More articles Monday 13 August 2018 8:30pm
'Born dissenter’ Rose McGowan bided her time in Hollywood
The American activist, former actress, model, singer and author Rose McGowan views Hollywood as “a dirty town up to some dirty tricks” and she insists that her new book, Brave, is “not a tell-all”, it’s “a tell-it-as-it-is.” Speaking with the author Afua Hirsch as part of the Book Festival’s Identity Parades strand, McGowan accepted that she made some people, including other women, uncomfortable.
“You have to know that when you speak out and when you go hard, it is going to make people uncomfortable,” she said, “but their discomfort isn’t your issue. It’s not your problem; it’s your truth. I think previous to this last year, for women overall – I’m generalising – it wasn’t going so well. For a lot of victims and survivors, it wasn’t going so well. Being well-behaved wasn’t working out in our favour.”
McGowan views the Hollywood film industry and its wider influence on our culture very much in terms of the cult, the Children of God, in which she spent her early years. From a very early age, however, she was a dissenter. “My sister was asked recently where I got it from and she said: ‘I have no idea.’ I don’t know [either]; I think it’s just a logic-based thing. I saw what people were doing and it wasn’t squaring with what they were saying.
“Another sister said: ‘Why don’t you just go along with it? It would be easier for you.’ I paid a price, in terms of physical pain, but I think the price – had I gone along with it – would have been a lot higher.”
Her rebellious nature was not without cost, in terms of her subsequent career, but she bided her time. “Hollywood, for me, was like a bunch of people in a cafeteria that would look at me and say, ‘We don’t want you to sit at our table,’ and I would just say: ‘Your table doesn’t exist in my reality. No problem.’ It was never a place of acceptance. It made it a very lonely road, but at the same time, at the end of the day, if all you have is yourself, that’s what you fight to keep.”

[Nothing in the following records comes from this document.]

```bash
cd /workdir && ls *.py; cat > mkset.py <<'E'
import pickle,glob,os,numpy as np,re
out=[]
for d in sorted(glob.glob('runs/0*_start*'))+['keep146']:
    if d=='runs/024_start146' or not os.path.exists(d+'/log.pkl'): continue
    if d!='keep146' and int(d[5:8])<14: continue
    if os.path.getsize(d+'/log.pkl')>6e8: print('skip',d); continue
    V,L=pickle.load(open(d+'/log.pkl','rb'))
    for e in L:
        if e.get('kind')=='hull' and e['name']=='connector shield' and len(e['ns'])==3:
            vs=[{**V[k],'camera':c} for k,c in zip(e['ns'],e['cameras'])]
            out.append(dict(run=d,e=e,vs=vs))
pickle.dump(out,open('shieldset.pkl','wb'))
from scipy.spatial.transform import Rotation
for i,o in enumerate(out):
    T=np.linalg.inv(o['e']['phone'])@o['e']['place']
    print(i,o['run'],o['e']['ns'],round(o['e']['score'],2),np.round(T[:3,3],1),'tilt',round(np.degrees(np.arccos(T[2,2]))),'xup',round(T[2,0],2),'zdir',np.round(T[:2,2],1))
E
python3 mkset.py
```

Her book is not just about women’s experiences, however. “I also talk about men in here; about how my heart breaks for the trap that’s set for them, what they’re stuck in, and that they get robbed so early of experience and emotion and the ability to relate to each other as humans.
“My thing is, actually – hopefully – getting us to see that we’re all human before anything else, because I think that’s the only way to solve this mess.”